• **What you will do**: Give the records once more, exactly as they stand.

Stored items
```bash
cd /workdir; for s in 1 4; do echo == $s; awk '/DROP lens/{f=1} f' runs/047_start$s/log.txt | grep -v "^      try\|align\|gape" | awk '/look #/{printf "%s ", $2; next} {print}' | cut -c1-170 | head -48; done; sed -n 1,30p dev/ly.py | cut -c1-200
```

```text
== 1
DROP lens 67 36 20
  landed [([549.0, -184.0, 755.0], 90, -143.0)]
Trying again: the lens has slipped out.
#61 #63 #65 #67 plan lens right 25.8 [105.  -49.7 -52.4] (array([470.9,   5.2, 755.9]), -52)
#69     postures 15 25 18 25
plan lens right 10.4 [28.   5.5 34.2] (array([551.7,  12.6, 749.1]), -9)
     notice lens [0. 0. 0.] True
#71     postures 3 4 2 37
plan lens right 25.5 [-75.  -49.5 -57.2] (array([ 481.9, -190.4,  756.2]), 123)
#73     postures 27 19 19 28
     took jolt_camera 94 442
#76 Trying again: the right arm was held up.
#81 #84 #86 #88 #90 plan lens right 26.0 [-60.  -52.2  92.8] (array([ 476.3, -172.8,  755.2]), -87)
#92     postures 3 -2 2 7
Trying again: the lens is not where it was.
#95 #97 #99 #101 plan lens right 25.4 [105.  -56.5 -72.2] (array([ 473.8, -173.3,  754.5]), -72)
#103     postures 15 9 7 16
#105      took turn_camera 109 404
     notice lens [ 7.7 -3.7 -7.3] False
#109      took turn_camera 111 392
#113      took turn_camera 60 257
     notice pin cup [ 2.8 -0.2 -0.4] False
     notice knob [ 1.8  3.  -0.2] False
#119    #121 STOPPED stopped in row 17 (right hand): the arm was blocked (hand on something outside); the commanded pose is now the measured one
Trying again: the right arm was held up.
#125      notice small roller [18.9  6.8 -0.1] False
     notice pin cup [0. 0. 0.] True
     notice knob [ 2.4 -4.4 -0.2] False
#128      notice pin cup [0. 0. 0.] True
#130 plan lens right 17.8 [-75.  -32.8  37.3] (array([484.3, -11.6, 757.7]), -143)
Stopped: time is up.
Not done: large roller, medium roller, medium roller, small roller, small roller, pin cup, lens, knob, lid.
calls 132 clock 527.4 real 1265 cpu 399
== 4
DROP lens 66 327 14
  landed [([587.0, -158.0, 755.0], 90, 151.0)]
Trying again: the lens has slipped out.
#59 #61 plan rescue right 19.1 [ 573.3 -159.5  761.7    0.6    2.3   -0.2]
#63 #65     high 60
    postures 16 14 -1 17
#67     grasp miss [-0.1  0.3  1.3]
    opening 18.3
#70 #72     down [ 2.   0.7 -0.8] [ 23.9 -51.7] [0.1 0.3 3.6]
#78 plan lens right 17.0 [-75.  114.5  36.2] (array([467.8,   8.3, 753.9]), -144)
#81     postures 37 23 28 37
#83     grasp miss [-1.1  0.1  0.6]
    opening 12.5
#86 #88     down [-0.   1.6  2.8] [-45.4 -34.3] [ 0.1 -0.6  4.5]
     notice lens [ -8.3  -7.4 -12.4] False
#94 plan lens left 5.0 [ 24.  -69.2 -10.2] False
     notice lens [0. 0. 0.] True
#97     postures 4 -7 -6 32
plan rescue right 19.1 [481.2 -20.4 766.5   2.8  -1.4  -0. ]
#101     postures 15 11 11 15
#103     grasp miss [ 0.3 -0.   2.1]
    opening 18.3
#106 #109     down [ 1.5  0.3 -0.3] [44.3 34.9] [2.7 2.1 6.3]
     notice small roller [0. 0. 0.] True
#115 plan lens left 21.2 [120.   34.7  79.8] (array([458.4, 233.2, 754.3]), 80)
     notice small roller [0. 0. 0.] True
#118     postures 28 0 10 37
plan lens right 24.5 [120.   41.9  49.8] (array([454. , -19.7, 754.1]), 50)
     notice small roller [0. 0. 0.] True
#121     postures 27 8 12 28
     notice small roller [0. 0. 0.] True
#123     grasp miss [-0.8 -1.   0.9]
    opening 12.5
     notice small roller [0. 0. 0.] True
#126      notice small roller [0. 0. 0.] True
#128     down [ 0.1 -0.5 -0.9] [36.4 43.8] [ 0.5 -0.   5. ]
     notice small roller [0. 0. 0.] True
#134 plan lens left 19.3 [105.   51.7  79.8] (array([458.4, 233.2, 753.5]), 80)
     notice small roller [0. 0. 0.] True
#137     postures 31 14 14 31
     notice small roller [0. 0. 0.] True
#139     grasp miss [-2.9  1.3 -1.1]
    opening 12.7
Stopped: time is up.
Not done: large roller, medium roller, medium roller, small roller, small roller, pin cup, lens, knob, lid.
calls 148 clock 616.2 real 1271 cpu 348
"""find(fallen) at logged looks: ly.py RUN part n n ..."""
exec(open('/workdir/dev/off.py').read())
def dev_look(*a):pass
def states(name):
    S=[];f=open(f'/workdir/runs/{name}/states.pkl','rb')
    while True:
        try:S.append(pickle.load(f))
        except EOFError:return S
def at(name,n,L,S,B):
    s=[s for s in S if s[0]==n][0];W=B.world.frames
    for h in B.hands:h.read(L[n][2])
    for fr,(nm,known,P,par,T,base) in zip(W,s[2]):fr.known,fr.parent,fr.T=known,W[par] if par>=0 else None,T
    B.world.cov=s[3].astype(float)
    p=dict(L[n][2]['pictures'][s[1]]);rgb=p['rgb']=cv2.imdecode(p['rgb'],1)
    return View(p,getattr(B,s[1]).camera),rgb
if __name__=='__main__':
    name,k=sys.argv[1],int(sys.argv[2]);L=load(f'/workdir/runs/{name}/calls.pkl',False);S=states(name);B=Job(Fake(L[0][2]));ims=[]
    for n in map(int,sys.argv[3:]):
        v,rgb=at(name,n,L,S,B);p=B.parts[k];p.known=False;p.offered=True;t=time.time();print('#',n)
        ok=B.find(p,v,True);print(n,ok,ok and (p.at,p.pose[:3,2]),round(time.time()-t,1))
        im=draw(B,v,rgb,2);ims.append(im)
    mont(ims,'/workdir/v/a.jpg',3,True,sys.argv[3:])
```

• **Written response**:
```bash
cd /workdir; for s in 1 4; do echo == $s; awk '/DROP lens/{f=1} f' runs/047_start$s/log.txt | grep -v "^      try\|align\|gape" | awk '/look #/{printf "%s ", $2; next} {print}' | cut -c1-170 | head -48; done; sed -n 1,30p dev/ly.py | cut -c1-200
```

```text
== 1
DROP lens 67 36 20
  landed [([549.0, -184.0, 755.0], 90, -143.0)]
Trying again: the lens has slipped out.
#61 #63 #65 #67 plan lens right 25.8 [105.  -49.7 -52.4] (array([470.9,   5.2, 755.9]), -52)
#69     postures 15 25 18 25
plan lens right 10.4 [28.   5.5 34.2] (array([551.7,  12.6, 749.1]), -9)
     notice lens [0. 0. 0.] True
#71     postures 3 4 2 37
plan lens right 25.5 [-75.  -49.5 -57.2] (array([ 481.9, -190.4,  756.2]), 123)
#73     postures 27 19 19 28
     took jolt_camera 94 442
#76 Trying again: the right arm was held up.
#81 #84 #86 #88 #90 plan lens right 26.0 [-60.  -52.2  92.8] (array([ 476.3, -172.8,  755.2]), -87)
#92     postures 3 -2 2 7
Trying again: the lens is not where it was.
#95 #97 #99 #101 plan lens right 25.4 [105.  -56.5 -72.2] (array([ 473.8, -173.3,  754.5]), -72)
#103     postures 15 9 7 16
#105      took turn_camera 109 404
     notice lens [ 7.7 -3.7 -7.3] False
#109      took turn_camera 111 392
#113      took turn_camera 60 257
     notice pin cup [ 2.8 -0.2 -0.4] False
     notice knob [ 1.8  3.  -0.2] False
#119    #121 STOPPED stopped in row 17 (right hand): the arm was blocked (hand on something outside); the commanded pose is now the measured one
Trying again: the right arm was held up.
#125      notice small roller [18.9  6.8 -0.1] False
     notice pin cup [0. 0. 0.] True
     notice knob [ 2.4 -4.4 -0.2] False
#128      notice pin cup [0. 0. 0.] True
#130 plan lens right 17.8 [-75.  -32.8  37.3] (array([484.3, -11.6, 757.7]), -143)
Stopped: time is up.
Not done: large roller, medium roller, medium roller, small roller, small roller, pin cup, lens, knob, lid.
calls 132 clock 527.4 real 1265 cpu 399
== 4
DROP lens 66 327 14
  landed [([587.0, -158.0, 755.0], 90, 151.0)]
Trying again: the lens has slipped out.
#59 #61 plan rescue right 19.1 [ 573.3 -159.5  761.7    0.6    2.3   -0.2]
#63 #65     high 60
    postures 16 14 -1 17
#67     grasp miss [-0.1  0.3  1.3]
    opening 18.3
#70 #72     down [ 2.   0.7 -0.8] [ 23.9 -51.7] [0.1 0.3 3.6]
#78 plan lens right 17.0 [-75.  114.5  36.2] (array([467.8,   8.3, 753.9]), -144)
#81     postures 37 23 28 37
#83     grasp miss [-1.1  0.1  0.6]
    opening 12.5
#86 #88     down [-0.   1.6  2.8] [-45.4 -34.3] [ 0.1 -0.6  4.5]
     notice lens [ -8.3  -7.4 -12.4] False
#94 plan lens left 5.0 [ 24.  -69.2 -10.2] False
     notice lens [0. 0. 0.] True
#97     postures 4 -7 -6 32
plan rescue right 19.1 [481.2 -20.4 766.5   2.8  -1.4  -0. ]
#101     postures 15 11 11 15
#103     grasp miss [ 0.3 -0.   2.1]
    opening 18.3
#106 #109     down [ 1.5  0.3 -0.3] [44.3 34.9] [2.7 2.1 6.3]
     notice small roller [0. 0. 0.] True
#115 plan lens left 21.2 [120.   34.7  79.8] (array([458.4, 233.2, 754.3]), 80)
     notice small roller [0. 0. 0.] True
#118     postures 28 0 10 37
plan lens right 24.5 [120.   41.9  49.8] (array([454. , -19.7, 754.1]), 50)
     notice small roller [0. 0. 0.] True
#121     postures 27 8 12 28
     notice small roller [0. 0. 0.] True
#123     grasp miss [-0.8 -1.   0.9]
    opening 12.5
     notice small roller [0. 0. 0.] True
#126      notice small roller [0. 0. 0.] True
#128     down [ 0.1 -0.5 -0.9] [36.4 43.8] [ 0.5 -0.   5. ]
     notice small roller [0. 0. 0.] True
#134 plan lens left 19.3 [105.   51.7  79.8] (array([458.4, 233.2, 753.5]), 80)
     notice small roller [0. 0. 0.] True
#137     postures 31 14 14 31
     notice small roller [0. 0. 0.] True
#139     grasp miss [-2.9  1.3 -1.1]
    opening 12.7
Stopped: time is up.
Not done: large roller, medium roller, medium roller, small roller, small roller, pin cup, lens, knob, lid.
calls 148 clock 616.2 real 1271 cpu 348
"""find(fallen) at logged looks: ly.py RUN part n n ..."""
exec(open('/workdir/dev/off.py').read())
def dev_look(*a):pass
def states(name):
    S=[];f=open(f'/workdir/runs/{name}/states.pkl','rb')
    while True:
        try:S.append(pickle.load(f))
        except EOFError:return S
def at(name,n,L,S,B):
    s=[s for s in S if s[0]==n][0];W=B.world.frames
    for h in B.hands:h.read(L[n][2])
    for fr,(nm,known,P,par,T,base) in zip(W,s[2]):fr.known,fr.parent,fr.T=known,W[par] if par>=0 else None,T
    B.world.cov=s[3].astype(float)
    p=dict(L[n][2]['pictures'][s[1]]);rgb=p['rgb']=cv2.imdecode(p['rgb'],1)
    return View(p,getattr(B,s[1]).camera),rgb
if __name__=='__main__':
    name,k=sys.argv[1],int(sys.argv[2]);L=load(f'/workdir/runs/{name}/calls.pkl',False);S=states(name);B=Job(Fake(L[0][2]));ims=[]
    for n in map(int,sys.argv[3:]):
        v,rgb=at(name,n,L,S,B);p=B.parts[k];p.known=False;p.offered=True;t=time.time();print('#',n)
        ok=B.find(p,v,True);print(n,ok,ok and (p.at,p.pose[:3,2]),round(time.time()-t,1))
        im=draw(B,v,rgb,2);ims.append(im)
    mont(ims,'/workdir/v/a.jpg',3,True,sys.argv[3:])
```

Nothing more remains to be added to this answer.